HISTORICAL INTRODUCTION TO BLACK HOLES
The term “black hole” was introduced by American physicist J.A.Wheeler, because everything including the light, that went into that astronomical zone wasn’t able to get out and consequently it appear black.
In the 18th century Laplace and Michell hypothesized for the first time the existence of a celestial body provided with a greatest mass that was able to cause an escape velocity greater than the speed of light for which neither light was able to resist the strongest gravitational force generated by the celestial body.

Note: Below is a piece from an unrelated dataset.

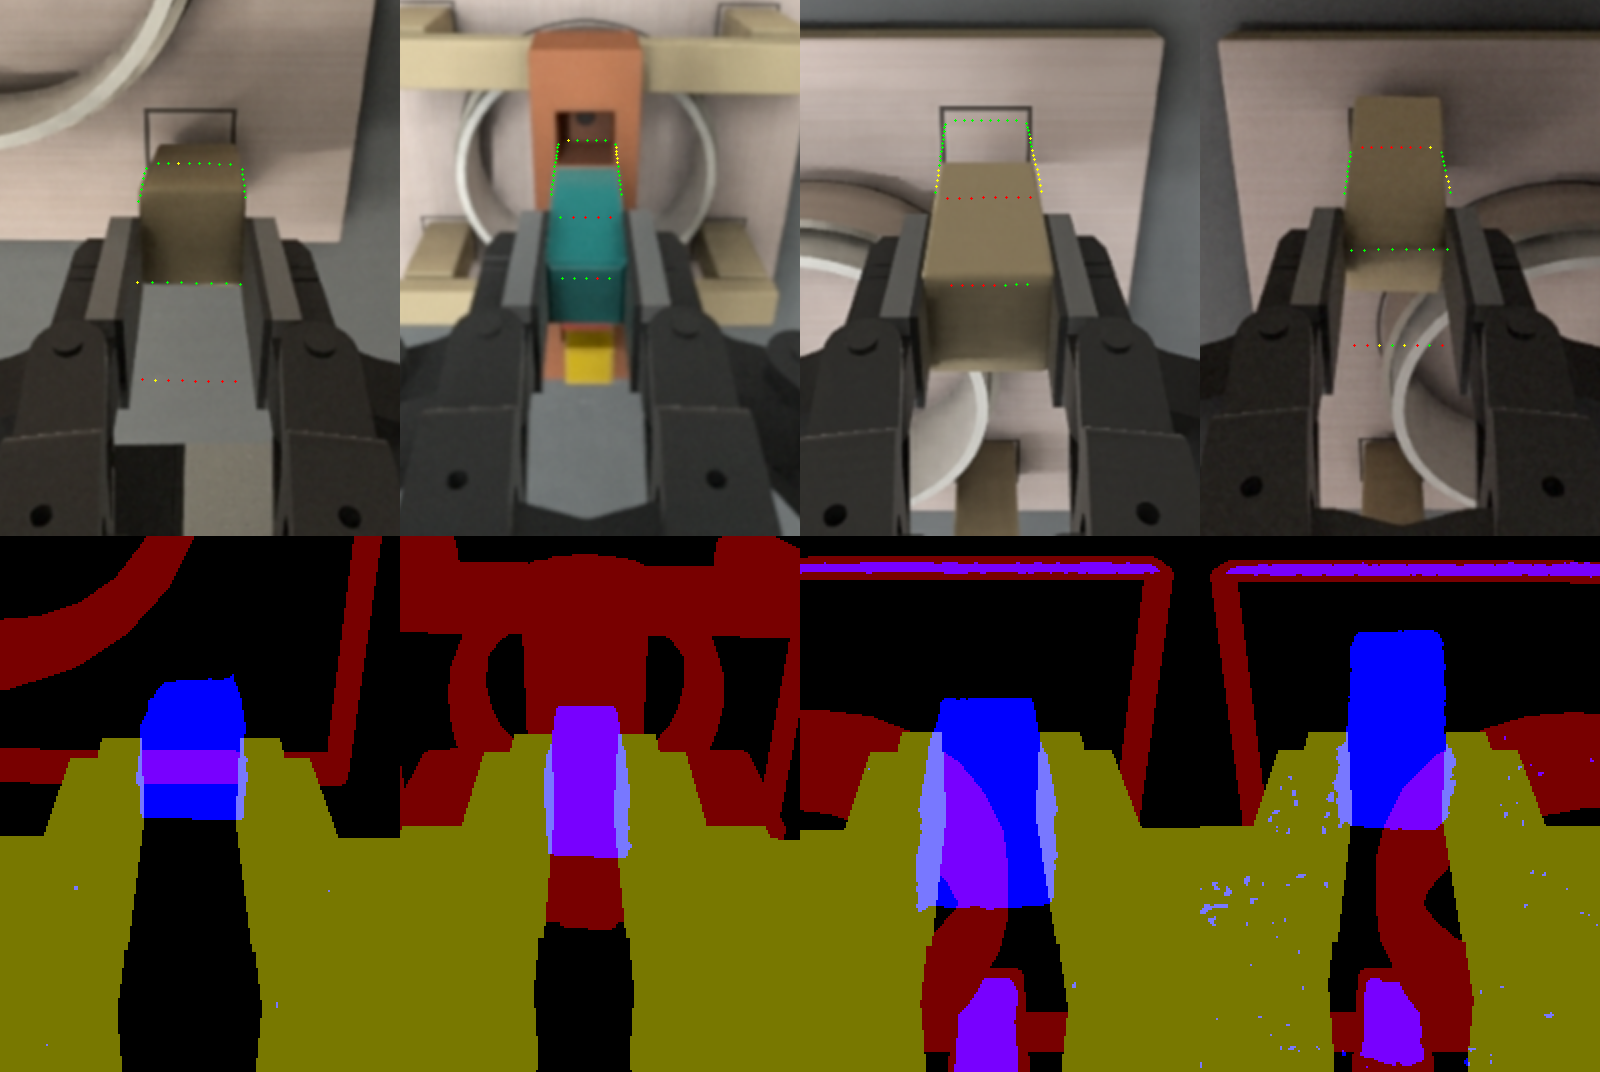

This hypothesis got on with Newton’s corpuscular theory of light but not with the wave theory: on this account the concept of black hole was abandoned. Some month after the publication of General Relativity by Einstein (1916) the black hole was again contemplated because gravitation in GR was considered a geometric variation of the space and not a force.
In 1919 Eddington on the occasion of a total solar eclipse[1] measured the deflection of light coming from a remote star when light passed near the sun. He deduced that in place of the sun a greatest celestial mass should have produced a so great deflection of light that this once gone into the even horizon wasn’t able to get out any longer.
More or less in the same years also Karl Schwarzschild calculated that the black hole should have possessed a greatest mass because the calculus implied a smallest radius of the celestial body (R=2GM/c‚)and consequently in order to have an acceptable value of radius a very great mass was necessary.
FORMATION AND EVOLUTION
It was long questioned whether such objects could actually exist in nature ? or whether they were merely pathological solutions to Einstein’s equations. Einstein himself wrongly thought black holes would not form, because he held that the angular momentum of collapsing particles would stabilize their motion at some radius.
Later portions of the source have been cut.